Lahr/Rot am See - Der 26-jährige Adrian S., der am Freitag in Rot am See bei einer Familientragödie sechs Menschen erschossen haben soll, ist in Lahr aufgewachsen. Er hat hier Abitur gemacht. Drei der Opfer stammen aus Lahr, seine Mutter und die beiden Halbgeschwister.

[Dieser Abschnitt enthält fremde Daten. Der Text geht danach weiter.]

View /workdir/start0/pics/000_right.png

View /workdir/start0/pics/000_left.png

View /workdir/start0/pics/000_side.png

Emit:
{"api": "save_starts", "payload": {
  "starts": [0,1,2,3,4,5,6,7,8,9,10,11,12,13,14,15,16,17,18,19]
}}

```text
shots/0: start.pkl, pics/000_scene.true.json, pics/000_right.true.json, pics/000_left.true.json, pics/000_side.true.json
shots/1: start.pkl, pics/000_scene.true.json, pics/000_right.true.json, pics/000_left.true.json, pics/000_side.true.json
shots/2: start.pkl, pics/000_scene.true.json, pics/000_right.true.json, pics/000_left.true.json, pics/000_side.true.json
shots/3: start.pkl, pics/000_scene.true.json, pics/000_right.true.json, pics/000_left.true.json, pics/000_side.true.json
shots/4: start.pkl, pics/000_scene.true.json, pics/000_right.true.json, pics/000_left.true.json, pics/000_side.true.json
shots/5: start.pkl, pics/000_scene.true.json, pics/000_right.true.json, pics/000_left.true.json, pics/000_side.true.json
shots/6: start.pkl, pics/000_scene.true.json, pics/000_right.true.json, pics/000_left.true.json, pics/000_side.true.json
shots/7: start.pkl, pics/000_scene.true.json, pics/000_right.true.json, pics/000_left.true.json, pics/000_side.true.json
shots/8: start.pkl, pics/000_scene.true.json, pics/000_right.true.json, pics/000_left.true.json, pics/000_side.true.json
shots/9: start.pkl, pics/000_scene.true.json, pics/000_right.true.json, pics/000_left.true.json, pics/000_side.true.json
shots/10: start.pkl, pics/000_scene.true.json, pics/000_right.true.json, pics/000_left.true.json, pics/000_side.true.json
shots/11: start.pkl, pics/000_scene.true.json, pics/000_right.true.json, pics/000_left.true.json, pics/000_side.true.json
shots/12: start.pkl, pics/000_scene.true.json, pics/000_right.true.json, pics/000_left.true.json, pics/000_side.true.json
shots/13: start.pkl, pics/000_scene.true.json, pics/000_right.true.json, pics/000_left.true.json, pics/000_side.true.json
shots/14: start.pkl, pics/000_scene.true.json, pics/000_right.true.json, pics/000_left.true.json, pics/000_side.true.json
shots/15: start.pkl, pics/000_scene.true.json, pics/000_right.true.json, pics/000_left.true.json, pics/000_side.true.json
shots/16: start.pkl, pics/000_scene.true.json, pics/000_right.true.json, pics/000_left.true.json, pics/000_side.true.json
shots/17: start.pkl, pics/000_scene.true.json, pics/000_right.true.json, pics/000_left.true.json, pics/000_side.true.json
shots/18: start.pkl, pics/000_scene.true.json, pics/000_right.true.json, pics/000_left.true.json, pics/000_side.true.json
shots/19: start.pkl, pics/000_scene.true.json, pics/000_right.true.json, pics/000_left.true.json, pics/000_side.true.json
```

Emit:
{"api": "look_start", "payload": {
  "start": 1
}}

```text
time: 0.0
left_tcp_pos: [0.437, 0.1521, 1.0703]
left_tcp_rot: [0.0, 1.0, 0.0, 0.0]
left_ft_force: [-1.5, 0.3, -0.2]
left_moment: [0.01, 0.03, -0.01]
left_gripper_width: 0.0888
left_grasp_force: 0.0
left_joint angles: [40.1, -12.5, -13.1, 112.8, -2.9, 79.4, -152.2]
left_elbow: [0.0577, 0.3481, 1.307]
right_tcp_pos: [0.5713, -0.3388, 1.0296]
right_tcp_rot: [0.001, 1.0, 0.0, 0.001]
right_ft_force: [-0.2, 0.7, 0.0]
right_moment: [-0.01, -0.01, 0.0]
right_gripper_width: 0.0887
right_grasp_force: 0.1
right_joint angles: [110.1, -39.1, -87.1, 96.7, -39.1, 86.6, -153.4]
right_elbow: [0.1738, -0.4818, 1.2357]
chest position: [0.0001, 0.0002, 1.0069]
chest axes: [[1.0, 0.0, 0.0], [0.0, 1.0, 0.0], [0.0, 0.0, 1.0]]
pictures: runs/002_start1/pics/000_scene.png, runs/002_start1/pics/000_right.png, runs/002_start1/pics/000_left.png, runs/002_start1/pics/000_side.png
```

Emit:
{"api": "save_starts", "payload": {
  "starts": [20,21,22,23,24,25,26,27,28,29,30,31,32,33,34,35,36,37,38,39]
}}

Fassungslosigkeit machte sich übers Wochenende in Lahr breit, nachdem bekannt wurde, dass der mutmaßliche Täter von Rot am See Wurzeln in der Stadt hat. In Lahr kennen ihn viele Menschen, vor allem ehemalige Mitschüler und Lehrer am Clara-Schumann-Gymnasium (CSG), wo er 2012 Abitur gemacht hat. Er erhielt damals bei der Abiturfeier eine Auszeichnung für gute Leistungen. Auf Bildern der Preisverleihung, die von der Schule ins Netz gestellt wurden, ist der damals 18-Jährige stolz mit der Urkunde des Gymnasiums zu sehen, in Anzug und Krawatte, mit ernstem Blick. Auf anderen Fotos lächelt er fröhlich. Die Bilder des mutmaßlichen Täters gingen am Wochenende durchs Internet und füllten eine halbe Seite der »Bild am Sonntag«.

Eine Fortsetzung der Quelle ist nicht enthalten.